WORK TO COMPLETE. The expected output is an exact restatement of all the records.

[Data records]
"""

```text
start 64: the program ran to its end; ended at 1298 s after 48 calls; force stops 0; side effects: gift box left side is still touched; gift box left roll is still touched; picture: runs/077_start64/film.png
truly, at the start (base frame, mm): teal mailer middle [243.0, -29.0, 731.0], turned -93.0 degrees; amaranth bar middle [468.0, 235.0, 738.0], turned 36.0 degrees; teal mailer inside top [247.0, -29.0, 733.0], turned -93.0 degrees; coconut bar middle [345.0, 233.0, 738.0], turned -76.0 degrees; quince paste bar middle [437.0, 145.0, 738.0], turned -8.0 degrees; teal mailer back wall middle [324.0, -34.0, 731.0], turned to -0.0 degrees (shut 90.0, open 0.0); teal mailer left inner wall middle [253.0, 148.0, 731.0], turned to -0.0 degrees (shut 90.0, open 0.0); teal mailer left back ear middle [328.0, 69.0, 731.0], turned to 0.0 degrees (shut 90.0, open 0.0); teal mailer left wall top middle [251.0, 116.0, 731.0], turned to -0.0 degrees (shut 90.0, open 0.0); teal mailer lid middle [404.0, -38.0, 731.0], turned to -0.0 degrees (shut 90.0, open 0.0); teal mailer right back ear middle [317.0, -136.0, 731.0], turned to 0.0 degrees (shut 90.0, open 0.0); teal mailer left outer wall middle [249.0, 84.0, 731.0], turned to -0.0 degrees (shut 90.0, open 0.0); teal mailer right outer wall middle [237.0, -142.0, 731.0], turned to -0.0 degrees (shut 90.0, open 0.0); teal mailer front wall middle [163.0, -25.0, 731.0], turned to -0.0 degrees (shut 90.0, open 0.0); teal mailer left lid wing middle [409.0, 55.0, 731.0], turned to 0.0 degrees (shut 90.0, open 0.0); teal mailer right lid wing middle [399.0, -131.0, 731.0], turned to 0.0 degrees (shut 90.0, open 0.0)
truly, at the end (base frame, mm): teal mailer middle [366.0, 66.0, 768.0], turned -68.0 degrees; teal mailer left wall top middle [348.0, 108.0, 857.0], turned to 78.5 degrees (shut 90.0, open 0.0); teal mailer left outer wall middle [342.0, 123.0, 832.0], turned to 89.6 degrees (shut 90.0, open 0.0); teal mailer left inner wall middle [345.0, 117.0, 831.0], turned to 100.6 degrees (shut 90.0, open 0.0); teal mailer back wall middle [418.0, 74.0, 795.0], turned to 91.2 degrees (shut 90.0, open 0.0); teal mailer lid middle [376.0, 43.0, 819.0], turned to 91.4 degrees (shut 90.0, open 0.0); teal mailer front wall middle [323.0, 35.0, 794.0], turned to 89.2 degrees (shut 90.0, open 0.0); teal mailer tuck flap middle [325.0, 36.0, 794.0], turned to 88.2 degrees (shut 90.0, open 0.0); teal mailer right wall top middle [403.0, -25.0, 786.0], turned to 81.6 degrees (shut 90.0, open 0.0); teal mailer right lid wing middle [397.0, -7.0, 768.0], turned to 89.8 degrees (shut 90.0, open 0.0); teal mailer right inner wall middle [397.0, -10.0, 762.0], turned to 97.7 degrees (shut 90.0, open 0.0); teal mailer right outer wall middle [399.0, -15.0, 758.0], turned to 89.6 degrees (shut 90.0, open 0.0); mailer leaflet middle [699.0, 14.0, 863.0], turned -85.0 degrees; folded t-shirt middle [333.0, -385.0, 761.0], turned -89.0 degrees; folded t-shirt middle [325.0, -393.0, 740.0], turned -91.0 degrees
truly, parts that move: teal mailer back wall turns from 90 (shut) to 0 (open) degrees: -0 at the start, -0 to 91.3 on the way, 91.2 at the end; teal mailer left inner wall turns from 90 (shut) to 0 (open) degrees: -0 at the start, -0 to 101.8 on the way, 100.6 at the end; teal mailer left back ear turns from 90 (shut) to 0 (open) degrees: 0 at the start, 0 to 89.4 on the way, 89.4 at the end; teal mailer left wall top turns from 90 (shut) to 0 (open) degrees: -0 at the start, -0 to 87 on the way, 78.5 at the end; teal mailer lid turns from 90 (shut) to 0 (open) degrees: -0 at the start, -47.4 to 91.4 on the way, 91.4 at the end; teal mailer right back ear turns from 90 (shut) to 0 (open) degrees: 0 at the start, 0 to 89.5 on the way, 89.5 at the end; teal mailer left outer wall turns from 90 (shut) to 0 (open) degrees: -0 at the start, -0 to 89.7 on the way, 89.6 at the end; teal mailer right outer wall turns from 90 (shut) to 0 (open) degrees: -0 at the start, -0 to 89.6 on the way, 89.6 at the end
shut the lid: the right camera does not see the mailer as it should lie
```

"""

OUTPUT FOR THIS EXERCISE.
```text
start 64: the program ran to its end; ended at 1298 s after 48 calls; force stops 0; side effects: gift box left side is still touched; gift box left roll is still touched; picture: runs/077_start64/film.png
truly, at the start (base frame, mm): teal mailer middle [243.0, -29.0, 731.0], turned -93.0 degrees; amaranth bar middle [468.0, 235.0, 738.0], turned 36.0 degrees; teal mailer inside top [247.0, -29.0, 733.0], turned -93.0 degrees; coconut bar middle [345.0, 233.0, 738.0], turned -76.0 degrees; quince paste bar middle [437.0, 145.0, 738.0], turned -8.0 degrees; teal mailer back wall middle [324.0, -34.0, 731.0], turned to -0.0 degrees (shut 90.0, open 0.0); teal mailer left inner wall middle [253.0, 148.0, 731.0], turned to -0.0 degrees (shut 90.0, open 0.0); teal mailer left back ear middle [328.0, 69.0, 731.0], turned to 0.0 degrees (shut 90.0, open 0.0); teal mailer left wall top middle [251.0, 116.0, 731.0], turned to -0.0 degrees (shut 90.0, open 0.0); teal mailer lid middle [404.0, -38.0, 731.0], turned to -0.0 degrees (shut 90.0, open 0.0); teal mailer right back ear middle [317.0, -136.0, 731.0], turned to 0.0 degrees (shut 90.0, open 0.0); teal mailer left outer wall middle [249.0, 84.0, 731.0], turned to -0.0 degrees (shut 90.0, open 0.0); teal mailer right outer wall middle [237.0, -142.0, 731.0], turned to -0.0 degrees (shut 90.0, open 0.0); teal mailer front wall middle [163.0, -25.0, 731.0], turned to -0.0 degrees (shut 90.0, open 0.0); teal mailer left lid wing middle [409.0, 55.0, 731.0], turned to 0.0 degrees (shut 90.0, open 0.0); teal mailer right lid wing middle [399.0, -131.0, 731.0], turned to 0.0 degrees (shut 90.0, open 0.0)
truly, at the end (base frame, mm): teal mailer middle [366.0, 66.0, 768.0], turned -68.0 degrees; teal mailer left wall top middle [348.0, 108.0, 857.0], turned to 78.5 degrees (shut 90.0, open 0.0); teal mailer left outer wall middle [342.0, 123.0, 832.0], turned to 89.6 degrees (shut 90.0, open 0.0); teal mailer left inner wall middle [345.0, 117.0, 831.0], turned to 100.6 degrees (shut 90.0, open 0.0); teal mailer back wall middle [418.0, 74.0, 795.0], turned to 91.2 degrees (shut 90.0, open 0.0); teal mailer lid middle [376.0, 43.0, 819.0], turned to 91.4 degrees (shut 90.0, open 0.0); teal mailer front wall middle [323.0, 35.0, 794.0], turned to 89.2 degrees (shut 90.0, open 0.0); teal mailer tuck flap middle [325.0, 36.0, 794.0], turned to 88.2 degrees (shut 90.0, open 0.0); teal mailer right wall top middle [403.0, -25.0, 786.0], turned to 81.6 degrees (shut 90.0, open 0.0); teal mailer right lid wing middle [397.0, -7.0, 768.0], turned to 89.8 degrees (shut 90.0, open 0.0); teal mailer right inner wall middle [397.0, -10.0, 762.0], turned to 97.7 degrees (shut 90.0, open 0.0); teal mailer right outer wall middle [399.0, -15.0, 758.0], turned to 89.6 degrees (shut 90.0, open 0.0); mailer leaflet middle [699.0, 14.0, 863.0], turned -85.0 degrees; folded t-shirt middle [333.0, -385.0, 761.0], turned -89.0 degrees; folded t-shirt middle [325.0, -393.0, 740.0], turned -91.0 degrees
truly, parts that move: teal mailer back wall turns from 90 (shut) to 0 (open) degrees: -0 at the start, -0 to 91.3 on the way, 91.2 at the end; teal mailer left inner wall turns from 90 (shut) to 0 (open) degrees: -0 at the start, -0 to 101.8 on the way, 100.6 at the end; teal mailer left back ear turns from 90 (shut) to 0 (open) degrees: 0 at the start, 0 to 89.4 on the way, 89.4 at the end; teal mailer left wall top turns from 90 (shut) to 0 (open) degrees: -0 at the start, -0 to 87 on the way, 78.5 at the end; teal mailer lid turns from 90 (shut) to 0 (open) degrees: -0 at the start, -47.4 to 91.4 on the way, 91.4 at the end; teal mailer right back ear turns from 90 (shut) to 0 (open) degrees: 0 at the start, 0 to 89.5 on the way, 89.5 at the end; teal mailer left outer wall turns from 90 (shut) to 0 (open) degrees: -0 at the start, -0 to 89.7 on the way, 89.6 at the end; teal mailer right outer wall turns from 90 (shut) to 0 (open) degrees: -0 at the start, -0 to 89.6 on the way, 89.6 at the end
shut the lid: the right camera does not see the mailer as it should lie
```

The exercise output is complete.